Para o almoço tinha de tudo, pato ao tucupi, pirarucu a casaca, galinha picante, caruru e vatapá. Como complemento tinha arroz branco, farofa de lingüiça, macaxeira cozida e maniçoba. Oferta dos pais dos atletas do bairro para o time visitante e seus familiares O povo era pobre mais gostava de comer bem e com fartura. Para beber, a criançada podia dispor de refresco de maracujá, aluá de abacaxi, chicha e refresco de groselha. Quem gosta de boa mesa necessita de fartura no copo. Para os adultos, cachaça à vontade. Por conta do “Seu” Manoel. Cerveja era por conta de cada um, era só pedir no balcão da padaria. Era proibido trazer bebida de fora, afinal, “Seu” Manoel não podia ficar só no prejuízo.

O ambiente no campinho e arredores estava eletrizado pela expectativa do jogo. Pais travestidos de técnicos davam instruções, as mais variadas, projetando seus anseios e frustrações nas frágeis cabeças dos imberbes jogadores. Diante da pressão dos pais os meninos atletas manifestavam as mais diversas reações.
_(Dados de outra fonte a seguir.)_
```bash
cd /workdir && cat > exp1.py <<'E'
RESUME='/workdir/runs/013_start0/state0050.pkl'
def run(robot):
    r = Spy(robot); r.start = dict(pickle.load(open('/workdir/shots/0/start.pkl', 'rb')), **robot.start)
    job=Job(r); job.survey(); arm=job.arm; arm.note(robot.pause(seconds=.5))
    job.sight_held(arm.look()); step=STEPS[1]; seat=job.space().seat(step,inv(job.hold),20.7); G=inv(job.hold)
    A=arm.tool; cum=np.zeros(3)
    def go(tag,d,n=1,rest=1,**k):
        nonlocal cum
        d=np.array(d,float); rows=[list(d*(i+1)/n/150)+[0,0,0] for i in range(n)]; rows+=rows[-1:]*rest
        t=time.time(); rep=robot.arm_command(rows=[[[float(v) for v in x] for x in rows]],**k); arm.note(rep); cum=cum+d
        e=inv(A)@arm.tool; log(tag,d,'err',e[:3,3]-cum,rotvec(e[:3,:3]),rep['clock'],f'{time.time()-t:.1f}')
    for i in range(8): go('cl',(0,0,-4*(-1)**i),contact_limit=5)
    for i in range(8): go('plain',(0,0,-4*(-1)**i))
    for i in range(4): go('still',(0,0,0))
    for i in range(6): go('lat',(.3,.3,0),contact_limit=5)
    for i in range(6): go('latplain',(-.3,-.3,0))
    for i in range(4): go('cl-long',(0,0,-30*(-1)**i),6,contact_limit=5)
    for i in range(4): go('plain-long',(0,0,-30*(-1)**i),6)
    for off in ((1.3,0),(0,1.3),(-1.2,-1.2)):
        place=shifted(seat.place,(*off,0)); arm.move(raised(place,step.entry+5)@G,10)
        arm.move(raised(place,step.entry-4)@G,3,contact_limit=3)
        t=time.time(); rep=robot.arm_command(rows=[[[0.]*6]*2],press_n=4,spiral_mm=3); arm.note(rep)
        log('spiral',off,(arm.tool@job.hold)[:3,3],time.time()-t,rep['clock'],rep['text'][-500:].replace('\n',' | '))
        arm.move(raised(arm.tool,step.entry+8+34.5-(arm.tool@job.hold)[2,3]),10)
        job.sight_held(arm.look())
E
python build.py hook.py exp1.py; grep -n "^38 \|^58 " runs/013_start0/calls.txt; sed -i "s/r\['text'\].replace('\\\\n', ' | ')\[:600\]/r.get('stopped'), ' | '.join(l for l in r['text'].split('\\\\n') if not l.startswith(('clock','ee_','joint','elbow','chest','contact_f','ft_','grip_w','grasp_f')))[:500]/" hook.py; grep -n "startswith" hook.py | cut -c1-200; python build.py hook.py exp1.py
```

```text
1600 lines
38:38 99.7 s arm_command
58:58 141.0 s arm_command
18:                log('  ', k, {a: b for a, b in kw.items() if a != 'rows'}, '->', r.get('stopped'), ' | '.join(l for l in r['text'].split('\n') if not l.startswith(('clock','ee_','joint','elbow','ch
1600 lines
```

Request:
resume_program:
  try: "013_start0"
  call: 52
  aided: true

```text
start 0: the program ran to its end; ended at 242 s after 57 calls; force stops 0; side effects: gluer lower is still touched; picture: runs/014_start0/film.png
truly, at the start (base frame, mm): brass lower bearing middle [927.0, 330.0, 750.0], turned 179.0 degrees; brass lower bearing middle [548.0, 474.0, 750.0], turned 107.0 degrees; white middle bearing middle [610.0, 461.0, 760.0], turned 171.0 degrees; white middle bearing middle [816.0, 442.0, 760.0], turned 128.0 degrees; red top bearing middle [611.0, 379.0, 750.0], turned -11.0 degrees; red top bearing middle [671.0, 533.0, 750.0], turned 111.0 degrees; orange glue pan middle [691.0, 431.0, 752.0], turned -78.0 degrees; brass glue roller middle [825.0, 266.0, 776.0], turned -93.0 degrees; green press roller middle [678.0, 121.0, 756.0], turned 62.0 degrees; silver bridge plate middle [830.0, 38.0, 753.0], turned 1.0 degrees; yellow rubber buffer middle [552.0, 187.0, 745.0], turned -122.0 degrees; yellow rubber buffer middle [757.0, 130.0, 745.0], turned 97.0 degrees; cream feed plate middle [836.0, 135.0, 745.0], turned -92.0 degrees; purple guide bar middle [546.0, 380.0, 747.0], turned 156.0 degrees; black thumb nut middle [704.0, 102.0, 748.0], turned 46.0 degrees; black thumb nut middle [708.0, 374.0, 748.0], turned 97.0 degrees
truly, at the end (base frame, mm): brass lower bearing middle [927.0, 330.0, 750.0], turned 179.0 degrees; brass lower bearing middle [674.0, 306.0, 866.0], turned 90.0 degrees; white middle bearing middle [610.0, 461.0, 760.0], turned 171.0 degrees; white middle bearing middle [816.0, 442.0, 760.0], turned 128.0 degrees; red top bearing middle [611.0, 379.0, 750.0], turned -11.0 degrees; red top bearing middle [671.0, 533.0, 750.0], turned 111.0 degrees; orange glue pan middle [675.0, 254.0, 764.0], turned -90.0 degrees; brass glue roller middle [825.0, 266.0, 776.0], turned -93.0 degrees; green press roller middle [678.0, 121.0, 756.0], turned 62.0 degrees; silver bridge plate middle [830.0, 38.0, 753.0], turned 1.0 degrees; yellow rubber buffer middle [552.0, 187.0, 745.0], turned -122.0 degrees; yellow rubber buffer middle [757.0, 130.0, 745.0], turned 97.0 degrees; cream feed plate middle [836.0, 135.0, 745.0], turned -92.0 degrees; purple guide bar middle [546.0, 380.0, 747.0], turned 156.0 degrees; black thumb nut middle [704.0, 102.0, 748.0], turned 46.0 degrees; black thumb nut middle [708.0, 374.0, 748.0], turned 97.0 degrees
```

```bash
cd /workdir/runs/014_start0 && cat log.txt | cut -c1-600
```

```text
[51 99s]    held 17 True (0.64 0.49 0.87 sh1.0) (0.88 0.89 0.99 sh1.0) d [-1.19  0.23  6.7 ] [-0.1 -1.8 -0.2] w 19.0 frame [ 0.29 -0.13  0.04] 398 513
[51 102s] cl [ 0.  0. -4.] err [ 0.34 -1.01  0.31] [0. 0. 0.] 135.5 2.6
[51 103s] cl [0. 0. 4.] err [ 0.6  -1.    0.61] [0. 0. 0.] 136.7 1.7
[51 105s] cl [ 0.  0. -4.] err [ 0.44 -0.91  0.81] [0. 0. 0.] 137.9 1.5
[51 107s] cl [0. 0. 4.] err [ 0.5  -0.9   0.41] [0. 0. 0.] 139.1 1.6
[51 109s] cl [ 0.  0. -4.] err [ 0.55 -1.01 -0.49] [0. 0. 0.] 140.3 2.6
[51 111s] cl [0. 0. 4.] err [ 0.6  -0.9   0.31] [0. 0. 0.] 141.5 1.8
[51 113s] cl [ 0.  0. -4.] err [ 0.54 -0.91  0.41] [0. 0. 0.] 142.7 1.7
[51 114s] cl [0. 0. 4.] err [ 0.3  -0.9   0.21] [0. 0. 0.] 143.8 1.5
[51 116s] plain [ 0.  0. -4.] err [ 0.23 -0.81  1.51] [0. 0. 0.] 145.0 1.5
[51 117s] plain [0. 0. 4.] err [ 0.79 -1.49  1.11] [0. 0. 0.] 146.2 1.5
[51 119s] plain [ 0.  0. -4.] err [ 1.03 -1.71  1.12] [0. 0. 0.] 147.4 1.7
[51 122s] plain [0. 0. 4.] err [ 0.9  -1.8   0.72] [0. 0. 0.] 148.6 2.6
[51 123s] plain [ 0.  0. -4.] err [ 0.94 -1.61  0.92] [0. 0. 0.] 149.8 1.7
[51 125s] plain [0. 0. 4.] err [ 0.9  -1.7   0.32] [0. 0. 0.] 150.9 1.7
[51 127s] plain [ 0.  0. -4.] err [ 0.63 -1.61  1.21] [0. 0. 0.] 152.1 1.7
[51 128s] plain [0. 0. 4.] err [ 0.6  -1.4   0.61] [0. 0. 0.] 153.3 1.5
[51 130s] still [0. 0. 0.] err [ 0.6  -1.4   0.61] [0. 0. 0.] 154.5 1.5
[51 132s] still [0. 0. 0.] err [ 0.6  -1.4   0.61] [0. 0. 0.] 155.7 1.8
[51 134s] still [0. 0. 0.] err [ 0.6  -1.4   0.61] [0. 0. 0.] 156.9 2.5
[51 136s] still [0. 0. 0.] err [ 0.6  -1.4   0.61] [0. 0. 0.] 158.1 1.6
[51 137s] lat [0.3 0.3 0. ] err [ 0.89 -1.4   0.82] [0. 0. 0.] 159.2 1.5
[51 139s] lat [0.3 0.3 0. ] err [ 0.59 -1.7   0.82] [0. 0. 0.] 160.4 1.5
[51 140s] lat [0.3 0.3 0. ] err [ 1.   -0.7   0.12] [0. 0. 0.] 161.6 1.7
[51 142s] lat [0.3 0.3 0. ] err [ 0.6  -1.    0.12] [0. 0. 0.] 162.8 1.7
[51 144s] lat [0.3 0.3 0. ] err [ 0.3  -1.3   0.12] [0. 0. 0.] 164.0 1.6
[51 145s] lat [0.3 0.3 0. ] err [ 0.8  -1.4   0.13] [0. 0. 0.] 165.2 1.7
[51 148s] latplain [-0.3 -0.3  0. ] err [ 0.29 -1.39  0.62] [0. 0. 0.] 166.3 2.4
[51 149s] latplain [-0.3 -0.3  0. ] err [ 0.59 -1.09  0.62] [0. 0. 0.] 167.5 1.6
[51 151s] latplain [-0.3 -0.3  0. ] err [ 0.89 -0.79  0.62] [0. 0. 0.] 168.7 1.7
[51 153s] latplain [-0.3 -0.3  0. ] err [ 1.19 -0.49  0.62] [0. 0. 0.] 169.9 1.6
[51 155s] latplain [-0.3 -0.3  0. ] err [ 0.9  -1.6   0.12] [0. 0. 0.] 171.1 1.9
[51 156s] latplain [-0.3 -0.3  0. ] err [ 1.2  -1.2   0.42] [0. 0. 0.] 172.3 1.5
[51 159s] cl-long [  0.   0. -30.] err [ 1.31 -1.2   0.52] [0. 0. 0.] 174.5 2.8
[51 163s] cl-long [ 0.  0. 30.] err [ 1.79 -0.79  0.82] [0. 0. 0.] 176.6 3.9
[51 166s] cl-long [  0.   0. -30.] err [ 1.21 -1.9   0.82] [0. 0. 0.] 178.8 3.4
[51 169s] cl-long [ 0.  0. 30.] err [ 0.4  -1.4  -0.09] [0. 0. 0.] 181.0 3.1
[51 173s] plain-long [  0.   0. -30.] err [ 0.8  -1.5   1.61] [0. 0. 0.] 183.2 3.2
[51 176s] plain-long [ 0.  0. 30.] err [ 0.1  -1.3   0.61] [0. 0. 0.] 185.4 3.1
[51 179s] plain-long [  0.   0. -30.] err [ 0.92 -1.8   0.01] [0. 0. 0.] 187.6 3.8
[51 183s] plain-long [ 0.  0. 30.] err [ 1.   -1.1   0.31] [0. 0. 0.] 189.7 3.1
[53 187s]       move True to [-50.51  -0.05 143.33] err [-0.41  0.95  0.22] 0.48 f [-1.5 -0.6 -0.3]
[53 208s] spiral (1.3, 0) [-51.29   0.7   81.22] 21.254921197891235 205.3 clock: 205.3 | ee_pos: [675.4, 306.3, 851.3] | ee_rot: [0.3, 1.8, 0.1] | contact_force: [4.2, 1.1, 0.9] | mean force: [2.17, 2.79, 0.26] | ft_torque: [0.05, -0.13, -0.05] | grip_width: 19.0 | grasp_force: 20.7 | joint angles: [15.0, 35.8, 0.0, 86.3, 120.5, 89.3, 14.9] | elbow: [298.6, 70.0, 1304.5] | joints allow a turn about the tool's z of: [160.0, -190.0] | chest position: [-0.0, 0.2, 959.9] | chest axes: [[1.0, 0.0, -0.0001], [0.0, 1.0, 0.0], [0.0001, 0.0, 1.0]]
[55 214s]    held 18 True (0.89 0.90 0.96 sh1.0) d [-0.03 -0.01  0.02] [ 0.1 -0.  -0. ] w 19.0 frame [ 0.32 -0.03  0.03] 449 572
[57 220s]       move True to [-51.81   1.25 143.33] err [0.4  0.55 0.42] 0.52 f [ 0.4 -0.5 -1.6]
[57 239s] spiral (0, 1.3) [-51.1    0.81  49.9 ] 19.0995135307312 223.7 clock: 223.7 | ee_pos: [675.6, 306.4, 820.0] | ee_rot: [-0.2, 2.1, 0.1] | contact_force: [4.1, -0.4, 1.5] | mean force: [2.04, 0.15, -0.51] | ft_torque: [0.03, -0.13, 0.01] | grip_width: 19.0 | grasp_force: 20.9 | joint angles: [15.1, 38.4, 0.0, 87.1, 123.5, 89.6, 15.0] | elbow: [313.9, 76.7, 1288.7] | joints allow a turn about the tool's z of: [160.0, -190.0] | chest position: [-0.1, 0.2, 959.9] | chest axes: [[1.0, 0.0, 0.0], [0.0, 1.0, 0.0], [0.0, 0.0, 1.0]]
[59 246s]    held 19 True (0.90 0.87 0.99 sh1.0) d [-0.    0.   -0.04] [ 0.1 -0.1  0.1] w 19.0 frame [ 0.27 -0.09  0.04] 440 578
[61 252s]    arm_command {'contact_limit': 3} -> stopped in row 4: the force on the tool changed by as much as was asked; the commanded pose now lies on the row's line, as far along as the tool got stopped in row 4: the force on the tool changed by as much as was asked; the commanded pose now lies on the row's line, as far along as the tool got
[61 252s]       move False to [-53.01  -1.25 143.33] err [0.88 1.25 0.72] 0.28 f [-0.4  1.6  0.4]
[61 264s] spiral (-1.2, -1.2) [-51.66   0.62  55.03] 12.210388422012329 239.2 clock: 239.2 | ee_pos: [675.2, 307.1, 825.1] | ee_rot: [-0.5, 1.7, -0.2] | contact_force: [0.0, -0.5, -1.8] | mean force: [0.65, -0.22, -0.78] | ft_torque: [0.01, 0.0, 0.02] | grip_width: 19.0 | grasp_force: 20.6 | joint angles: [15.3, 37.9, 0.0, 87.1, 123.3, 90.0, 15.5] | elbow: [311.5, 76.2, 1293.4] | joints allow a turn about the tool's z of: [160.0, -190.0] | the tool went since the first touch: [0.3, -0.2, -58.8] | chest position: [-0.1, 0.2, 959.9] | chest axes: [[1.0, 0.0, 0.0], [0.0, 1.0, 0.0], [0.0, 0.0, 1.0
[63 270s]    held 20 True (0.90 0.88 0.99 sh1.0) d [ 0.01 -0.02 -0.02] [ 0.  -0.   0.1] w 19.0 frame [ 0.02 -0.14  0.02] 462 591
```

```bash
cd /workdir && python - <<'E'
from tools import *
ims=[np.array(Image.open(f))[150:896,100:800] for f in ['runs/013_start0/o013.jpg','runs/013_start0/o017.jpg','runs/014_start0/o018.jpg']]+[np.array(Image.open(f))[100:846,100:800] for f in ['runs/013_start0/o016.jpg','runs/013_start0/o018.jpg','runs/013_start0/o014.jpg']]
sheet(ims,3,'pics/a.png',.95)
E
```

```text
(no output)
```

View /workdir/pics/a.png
Alguns mordiam os lábios, outros roíam as unhas, um ou outro ficava com os olhos parados, olhando para o nada.

O técnico do time do Tião, “Seu” Manoel, acabou com a farra dos pais. Afastou os “técnicos”, chamou os meninos para debaixo da copa de uma mangueira, e à sombra da frondosa árvore falou aos meninos que aquilo era só um jogo, que haveria outros mais, que se cada uma desse o melhor de si as chances de vitória seriam grandes. Que era só cada um fazer o seu trabalho, usar de suas habilidades e pensar em equipe. Em suma, era jogar com prazer, com o coração e esquecer que os pais estavam à beira do campo. “Seu” Manoel chamou o Tião que mais parecia uma fera enjaulada andando de um lado o outro, olhando fixo no horizonte, nem tinha ouvido a preleção do técnico.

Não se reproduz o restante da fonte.